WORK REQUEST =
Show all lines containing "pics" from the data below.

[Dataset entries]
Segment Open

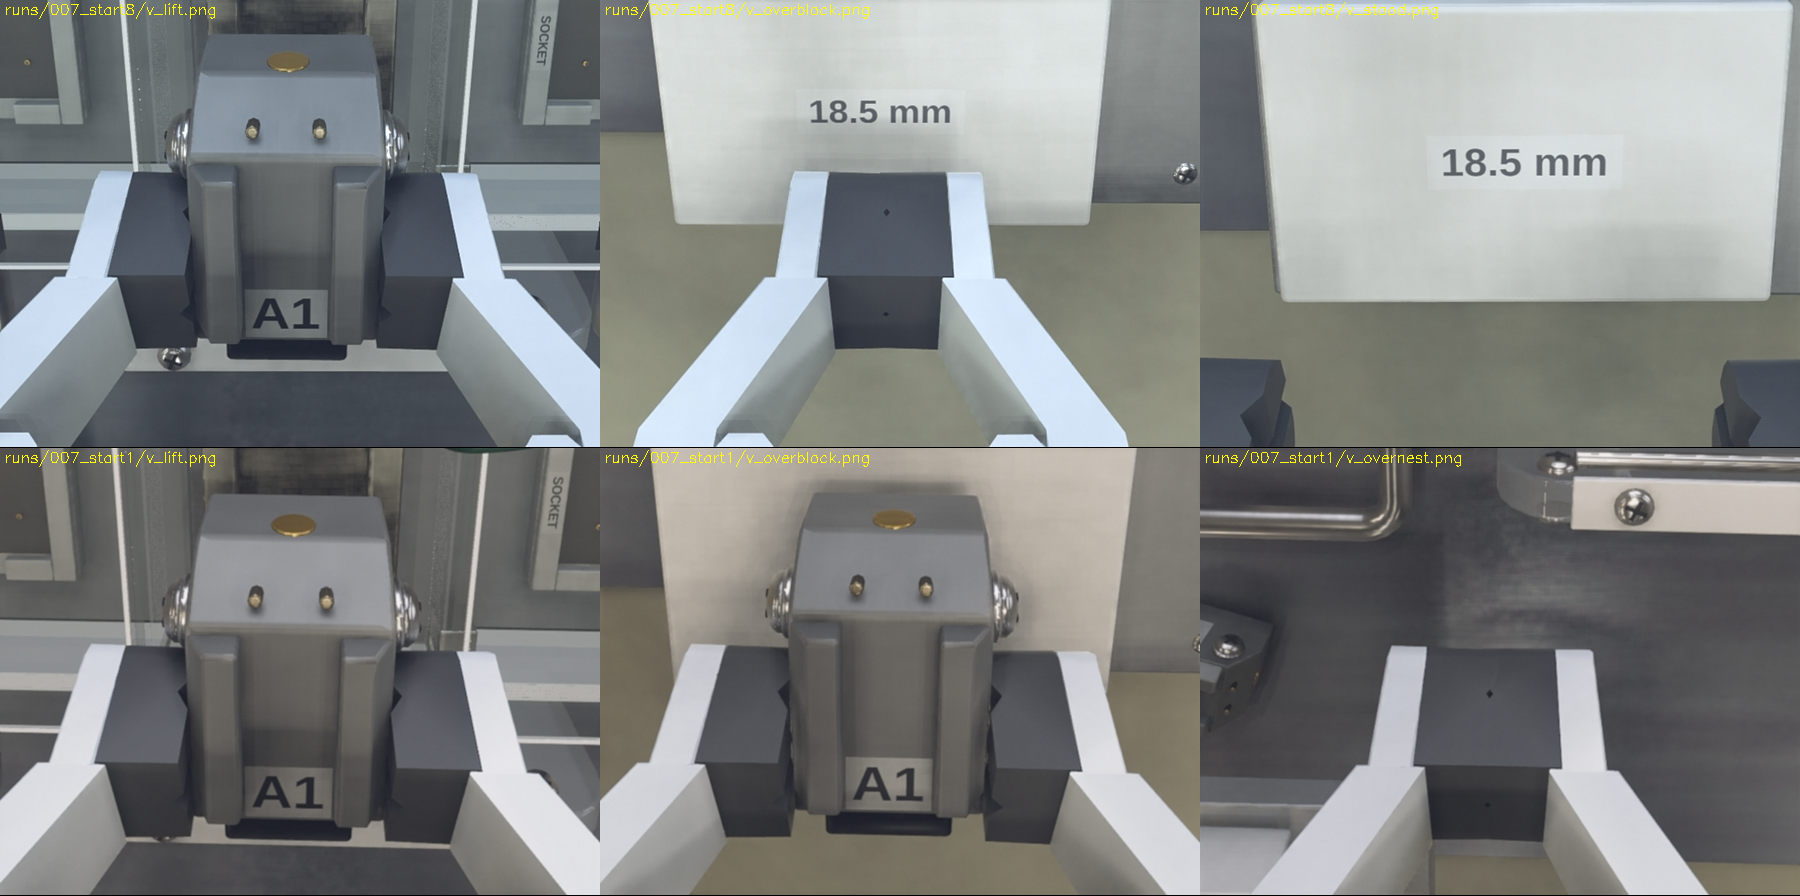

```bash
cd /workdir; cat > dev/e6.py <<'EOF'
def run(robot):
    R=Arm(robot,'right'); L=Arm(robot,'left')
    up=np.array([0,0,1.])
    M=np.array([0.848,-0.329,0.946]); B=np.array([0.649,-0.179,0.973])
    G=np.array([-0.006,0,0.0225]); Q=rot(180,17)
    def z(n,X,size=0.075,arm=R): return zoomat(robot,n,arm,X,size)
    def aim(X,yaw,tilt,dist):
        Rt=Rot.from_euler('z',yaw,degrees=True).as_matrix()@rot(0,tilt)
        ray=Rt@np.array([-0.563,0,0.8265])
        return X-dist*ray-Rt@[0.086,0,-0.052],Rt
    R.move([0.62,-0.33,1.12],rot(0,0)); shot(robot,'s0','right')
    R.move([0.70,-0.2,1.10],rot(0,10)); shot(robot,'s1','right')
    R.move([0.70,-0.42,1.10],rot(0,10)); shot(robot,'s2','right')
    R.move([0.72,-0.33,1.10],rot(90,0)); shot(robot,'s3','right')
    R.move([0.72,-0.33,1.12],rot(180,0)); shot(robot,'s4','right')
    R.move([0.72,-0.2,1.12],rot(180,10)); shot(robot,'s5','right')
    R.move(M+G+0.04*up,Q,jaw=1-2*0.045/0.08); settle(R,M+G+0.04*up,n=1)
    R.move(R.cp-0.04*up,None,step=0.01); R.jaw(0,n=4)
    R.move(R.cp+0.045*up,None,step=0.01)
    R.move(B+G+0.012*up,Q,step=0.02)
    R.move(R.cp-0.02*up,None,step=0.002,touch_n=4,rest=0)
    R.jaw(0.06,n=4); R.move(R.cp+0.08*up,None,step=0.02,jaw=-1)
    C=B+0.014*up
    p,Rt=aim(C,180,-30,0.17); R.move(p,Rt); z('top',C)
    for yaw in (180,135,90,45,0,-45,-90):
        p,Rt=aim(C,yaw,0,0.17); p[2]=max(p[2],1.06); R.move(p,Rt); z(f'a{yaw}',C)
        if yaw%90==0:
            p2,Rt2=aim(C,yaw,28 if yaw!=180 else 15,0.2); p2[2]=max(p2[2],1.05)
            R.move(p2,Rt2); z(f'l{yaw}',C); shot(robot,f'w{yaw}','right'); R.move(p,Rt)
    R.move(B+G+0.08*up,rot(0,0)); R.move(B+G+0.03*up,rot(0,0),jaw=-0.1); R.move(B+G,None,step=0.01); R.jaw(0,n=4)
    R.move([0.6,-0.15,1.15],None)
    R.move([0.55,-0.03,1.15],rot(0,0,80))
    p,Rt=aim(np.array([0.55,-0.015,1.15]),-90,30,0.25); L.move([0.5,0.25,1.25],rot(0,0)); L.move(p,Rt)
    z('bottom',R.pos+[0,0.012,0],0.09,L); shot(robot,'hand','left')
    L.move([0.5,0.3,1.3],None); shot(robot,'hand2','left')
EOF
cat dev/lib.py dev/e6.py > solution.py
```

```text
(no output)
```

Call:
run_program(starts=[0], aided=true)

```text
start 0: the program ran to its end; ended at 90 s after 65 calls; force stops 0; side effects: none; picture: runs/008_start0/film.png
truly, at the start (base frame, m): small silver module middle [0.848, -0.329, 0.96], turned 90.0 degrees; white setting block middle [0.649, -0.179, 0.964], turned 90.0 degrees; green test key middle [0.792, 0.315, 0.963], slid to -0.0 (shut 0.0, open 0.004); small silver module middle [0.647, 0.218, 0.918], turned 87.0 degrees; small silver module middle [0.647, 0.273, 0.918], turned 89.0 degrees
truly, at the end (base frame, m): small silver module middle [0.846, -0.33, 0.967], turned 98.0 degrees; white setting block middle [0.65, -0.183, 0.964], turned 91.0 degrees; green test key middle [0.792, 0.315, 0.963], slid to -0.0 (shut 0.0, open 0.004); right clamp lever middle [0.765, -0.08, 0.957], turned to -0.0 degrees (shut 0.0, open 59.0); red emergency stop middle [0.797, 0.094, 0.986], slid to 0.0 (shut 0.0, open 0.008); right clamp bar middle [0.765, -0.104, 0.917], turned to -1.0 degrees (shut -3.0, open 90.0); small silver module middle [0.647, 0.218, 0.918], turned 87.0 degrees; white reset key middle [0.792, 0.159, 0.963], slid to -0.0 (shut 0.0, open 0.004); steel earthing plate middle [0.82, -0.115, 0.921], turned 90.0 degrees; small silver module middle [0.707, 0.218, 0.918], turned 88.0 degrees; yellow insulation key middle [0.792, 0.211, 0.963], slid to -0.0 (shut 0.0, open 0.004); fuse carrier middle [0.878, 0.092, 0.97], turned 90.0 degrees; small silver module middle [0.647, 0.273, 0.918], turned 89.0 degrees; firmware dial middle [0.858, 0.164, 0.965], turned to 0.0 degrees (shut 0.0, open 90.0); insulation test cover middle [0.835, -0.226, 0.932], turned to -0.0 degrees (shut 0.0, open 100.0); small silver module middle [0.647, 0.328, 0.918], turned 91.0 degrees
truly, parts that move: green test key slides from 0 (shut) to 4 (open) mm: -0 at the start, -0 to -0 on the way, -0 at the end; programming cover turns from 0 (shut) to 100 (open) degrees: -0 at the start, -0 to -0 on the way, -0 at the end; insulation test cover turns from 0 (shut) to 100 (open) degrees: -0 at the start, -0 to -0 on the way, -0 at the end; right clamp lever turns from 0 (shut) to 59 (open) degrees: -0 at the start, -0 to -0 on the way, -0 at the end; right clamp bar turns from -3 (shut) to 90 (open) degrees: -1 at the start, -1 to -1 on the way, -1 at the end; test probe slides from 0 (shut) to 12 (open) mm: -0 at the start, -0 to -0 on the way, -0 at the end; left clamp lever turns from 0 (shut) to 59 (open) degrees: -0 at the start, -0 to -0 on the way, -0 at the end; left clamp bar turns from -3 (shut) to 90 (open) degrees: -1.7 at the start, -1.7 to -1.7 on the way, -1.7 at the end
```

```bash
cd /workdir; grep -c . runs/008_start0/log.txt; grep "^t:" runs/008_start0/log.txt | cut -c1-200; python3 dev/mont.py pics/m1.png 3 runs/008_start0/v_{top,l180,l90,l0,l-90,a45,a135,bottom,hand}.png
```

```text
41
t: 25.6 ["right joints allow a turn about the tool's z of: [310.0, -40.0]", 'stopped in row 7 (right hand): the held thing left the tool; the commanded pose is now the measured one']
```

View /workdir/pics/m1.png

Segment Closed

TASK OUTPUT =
cd /workdir; grep -c . runs/008_start0/log.txt; grep "^t:" runs/008_start0/log.txt | cut -c1-200; python3 dev/mont.py pics/m1.png 3 runs/008_start0/v_{top,l180,l90,l0,l-90,a45,a135,bottom,hand}.png
View /workdir/pics/m1.png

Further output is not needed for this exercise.